Saturday, June 7, 2008

Welcome!

I dedicate this blog to all hardworking people out there who sometimes dread having to make dinner every night. My husband and I used to argue about what was for dinner and sometimes who would cook it.
I solved this little dilemma by making a menu. At first, I made monthly ones, then semi-weekly ones and now I'm down to weekly. Mostly because I find them the easiest to do. We are also members of a local farmer's co op that delivers weekly and I never really know what I'm getting until I get it. Kind of like a grab bag of yummy stuff.
I love to cook. But I'm not up for it every night. When you're the parent of a toddler, aka ball of fire, you don't get a whole lot of time to cook. When I do get time I take full advantage of it. I cook double, triple, sometimes quadruple batches and freeze the extras in dinner sized portions. On the nights I can't find it in me to cook, I break out a frozen dinner, throw together a salad or a side and call it done.
Not all of my recipes are freezable but are easy, inexpensive and quick to prepare, but most of all delicious.

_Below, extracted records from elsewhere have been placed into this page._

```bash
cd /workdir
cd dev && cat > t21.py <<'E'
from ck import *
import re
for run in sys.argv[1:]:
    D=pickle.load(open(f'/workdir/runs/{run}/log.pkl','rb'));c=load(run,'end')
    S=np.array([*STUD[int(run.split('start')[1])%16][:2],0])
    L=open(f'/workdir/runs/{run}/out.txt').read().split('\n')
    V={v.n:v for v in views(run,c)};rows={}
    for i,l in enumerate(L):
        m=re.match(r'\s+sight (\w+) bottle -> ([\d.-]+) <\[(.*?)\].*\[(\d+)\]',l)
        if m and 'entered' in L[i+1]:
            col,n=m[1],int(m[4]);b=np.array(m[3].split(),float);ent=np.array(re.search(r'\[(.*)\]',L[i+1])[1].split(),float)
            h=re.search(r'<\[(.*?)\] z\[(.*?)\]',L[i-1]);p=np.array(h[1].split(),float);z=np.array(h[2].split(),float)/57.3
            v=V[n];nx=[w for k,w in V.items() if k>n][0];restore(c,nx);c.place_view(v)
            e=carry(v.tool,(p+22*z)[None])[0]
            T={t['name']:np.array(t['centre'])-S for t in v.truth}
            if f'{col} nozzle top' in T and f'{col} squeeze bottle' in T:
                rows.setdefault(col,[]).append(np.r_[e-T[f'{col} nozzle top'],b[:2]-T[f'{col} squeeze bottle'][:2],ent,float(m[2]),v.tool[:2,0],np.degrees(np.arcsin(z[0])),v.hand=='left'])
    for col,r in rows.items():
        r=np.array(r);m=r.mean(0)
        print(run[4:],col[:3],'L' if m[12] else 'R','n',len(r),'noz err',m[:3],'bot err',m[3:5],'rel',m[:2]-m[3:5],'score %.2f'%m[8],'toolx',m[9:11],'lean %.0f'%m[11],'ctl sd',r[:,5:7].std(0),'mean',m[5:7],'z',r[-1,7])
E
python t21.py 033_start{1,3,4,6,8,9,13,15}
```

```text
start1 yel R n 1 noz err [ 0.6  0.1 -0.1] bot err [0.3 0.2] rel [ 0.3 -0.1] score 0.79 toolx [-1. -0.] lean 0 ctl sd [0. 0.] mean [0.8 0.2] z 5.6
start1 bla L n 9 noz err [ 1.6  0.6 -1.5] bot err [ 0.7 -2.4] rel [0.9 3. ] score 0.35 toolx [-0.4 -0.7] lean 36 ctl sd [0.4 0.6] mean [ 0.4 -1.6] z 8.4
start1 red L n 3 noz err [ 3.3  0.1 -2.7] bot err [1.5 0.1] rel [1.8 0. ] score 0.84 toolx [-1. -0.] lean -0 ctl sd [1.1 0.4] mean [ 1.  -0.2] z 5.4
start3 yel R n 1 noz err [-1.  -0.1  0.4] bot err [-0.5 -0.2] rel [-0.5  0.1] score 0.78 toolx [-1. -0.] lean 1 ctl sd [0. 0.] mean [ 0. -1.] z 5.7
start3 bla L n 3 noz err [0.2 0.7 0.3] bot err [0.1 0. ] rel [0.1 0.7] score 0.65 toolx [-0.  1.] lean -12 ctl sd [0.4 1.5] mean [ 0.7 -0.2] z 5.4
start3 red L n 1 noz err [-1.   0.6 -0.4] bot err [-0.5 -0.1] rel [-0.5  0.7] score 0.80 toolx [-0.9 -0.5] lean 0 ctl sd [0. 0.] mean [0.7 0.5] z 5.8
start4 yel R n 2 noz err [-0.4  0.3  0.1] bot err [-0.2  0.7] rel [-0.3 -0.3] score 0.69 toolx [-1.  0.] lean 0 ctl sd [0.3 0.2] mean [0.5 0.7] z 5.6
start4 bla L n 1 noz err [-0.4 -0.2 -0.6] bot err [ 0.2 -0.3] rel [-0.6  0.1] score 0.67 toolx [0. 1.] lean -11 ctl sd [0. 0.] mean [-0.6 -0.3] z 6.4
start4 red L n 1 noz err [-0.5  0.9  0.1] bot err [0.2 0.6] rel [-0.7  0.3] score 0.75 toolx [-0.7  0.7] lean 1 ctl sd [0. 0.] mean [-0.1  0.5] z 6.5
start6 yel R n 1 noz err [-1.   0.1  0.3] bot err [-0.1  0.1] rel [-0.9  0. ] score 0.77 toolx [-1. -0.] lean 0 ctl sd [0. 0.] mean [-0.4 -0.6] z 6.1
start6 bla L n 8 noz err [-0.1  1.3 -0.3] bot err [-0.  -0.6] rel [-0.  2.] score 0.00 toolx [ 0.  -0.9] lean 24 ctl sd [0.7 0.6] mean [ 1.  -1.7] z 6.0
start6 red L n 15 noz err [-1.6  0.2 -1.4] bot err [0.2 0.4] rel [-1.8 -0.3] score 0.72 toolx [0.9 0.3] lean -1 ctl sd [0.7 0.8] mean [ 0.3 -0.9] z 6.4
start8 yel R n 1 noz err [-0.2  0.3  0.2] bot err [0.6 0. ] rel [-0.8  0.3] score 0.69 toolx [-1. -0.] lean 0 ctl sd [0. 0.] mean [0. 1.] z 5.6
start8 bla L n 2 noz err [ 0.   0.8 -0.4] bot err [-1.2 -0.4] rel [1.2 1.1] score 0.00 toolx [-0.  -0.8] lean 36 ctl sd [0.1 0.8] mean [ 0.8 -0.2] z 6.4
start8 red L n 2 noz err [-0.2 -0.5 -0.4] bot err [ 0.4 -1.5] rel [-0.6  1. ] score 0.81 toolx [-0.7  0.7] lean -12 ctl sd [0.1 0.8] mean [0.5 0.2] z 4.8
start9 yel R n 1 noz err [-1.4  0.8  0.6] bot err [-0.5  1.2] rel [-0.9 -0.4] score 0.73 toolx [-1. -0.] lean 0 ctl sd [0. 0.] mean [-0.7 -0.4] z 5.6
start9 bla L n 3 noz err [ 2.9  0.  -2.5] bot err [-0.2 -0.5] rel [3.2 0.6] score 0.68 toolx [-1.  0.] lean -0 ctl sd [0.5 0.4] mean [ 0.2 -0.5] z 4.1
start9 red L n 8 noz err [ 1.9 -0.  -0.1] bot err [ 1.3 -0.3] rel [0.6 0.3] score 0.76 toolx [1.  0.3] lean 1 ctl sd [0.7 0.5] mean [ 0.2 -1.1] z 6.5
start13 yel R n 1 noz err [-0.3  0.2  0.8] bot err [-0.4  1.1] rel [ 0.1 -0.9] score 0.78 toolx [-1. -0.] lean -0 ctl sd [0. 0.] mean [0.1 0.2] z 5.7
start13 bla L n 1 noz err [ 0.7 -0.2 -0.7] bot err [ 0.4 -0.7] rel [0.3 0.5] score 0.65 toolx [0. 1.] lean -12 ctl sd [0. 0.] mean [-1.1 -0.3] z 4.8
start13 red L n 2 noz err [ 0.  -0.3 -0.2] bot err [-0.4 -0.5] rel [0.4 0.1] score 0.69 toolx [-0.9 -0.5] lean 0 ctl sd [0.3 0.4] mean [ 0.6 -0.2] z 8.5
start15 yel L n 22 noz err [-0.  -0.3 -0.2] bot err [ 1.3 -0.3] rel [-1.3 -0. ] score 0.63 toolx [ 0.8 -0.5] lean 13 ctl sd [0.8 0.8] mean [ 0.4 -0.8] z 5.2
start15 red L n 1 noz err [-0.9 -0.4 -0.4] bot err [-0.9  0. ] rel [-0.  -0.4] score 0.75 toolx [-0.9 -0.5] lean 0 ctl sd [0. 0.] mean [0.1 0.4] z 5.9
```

Frozen Pizza For Those About to Rock



Lives today are so chocked full of work, school activities and sport practices that sometimes the only option to fast food is frozen pizza. Frozen pizzas that don't taste like the box they come in are expensive and are still loaded with preservatives and hard to pronounce ingredients. My solution to this is to make my own. Its really not hard or time consuming, really.
Freezer Pizza (enough for two crusts)
3/4 cup warm water
2 T olive oil
2 c flour
1 t sugar
1/2 t salt
2 t bread machine yeast
Place ingredients in listed order in your bread machine and set for dough. Let it do its thing.
Now, lets contemplate toppings. I've used just about everything but the Chinese leftovers for this. Sausage, chicken, shrimp, ground beef, pepperoni, cheese and sauce. I usually use spaghetti sauce, most pizza sauces are too sweet for me. Veggies are a little more complicated. Onions get stronger when frozen, mushrooms get mushy, black olives, tomatoes and peppers don't freeze well either; however, there is a solution. Fresh veggies can be put on the pizza before popping it in the oven, just sprinkle a little extra cheese over them. I also wait until I'm ready to bake before sprinkling on seasonings such as basil, oregano, garlic and thyme, as herbs can turn bitter when frozen.
When the bread machine has done its duty, lightly flour your work surface. Pour out the dough and divide in half. Roll out.
Preheat your oven to 350 with a pizza stone in it. Use your fingers to press down the crust leaving the edges and giving that dough cute little dimples.
You don't have to prebake the crust but I find that it makes it crispier.
The secret to keeping the crust from getting soggy is in the order of the toppings. For this pizza, add the cheese first. The cheese keeps the sauce from soaking into the crust. Cheese then sauce then meat toppings, if you aren't going to freeze it the veggies can be added now, covered with a little more cheese then baked until the cheese is all melty and looks like this...
If you can hold the temptation off long enough to freeze there is no need to bake. Add your cheese, sauce and meat to the crust. Lay flat and freeze. Do not wrap before freezing otherwise your toppings will stick to the foil. Once frozen solid, remove, wrap in foil then in an airtight bag. You might want to make sure your pizzas will fit into the bags first.
To reheat the frozen pie there isn't even a need to defrost. After adding any veggies, pop it on a pizza stone in a 350 degree preheated oven until the cheese is melted.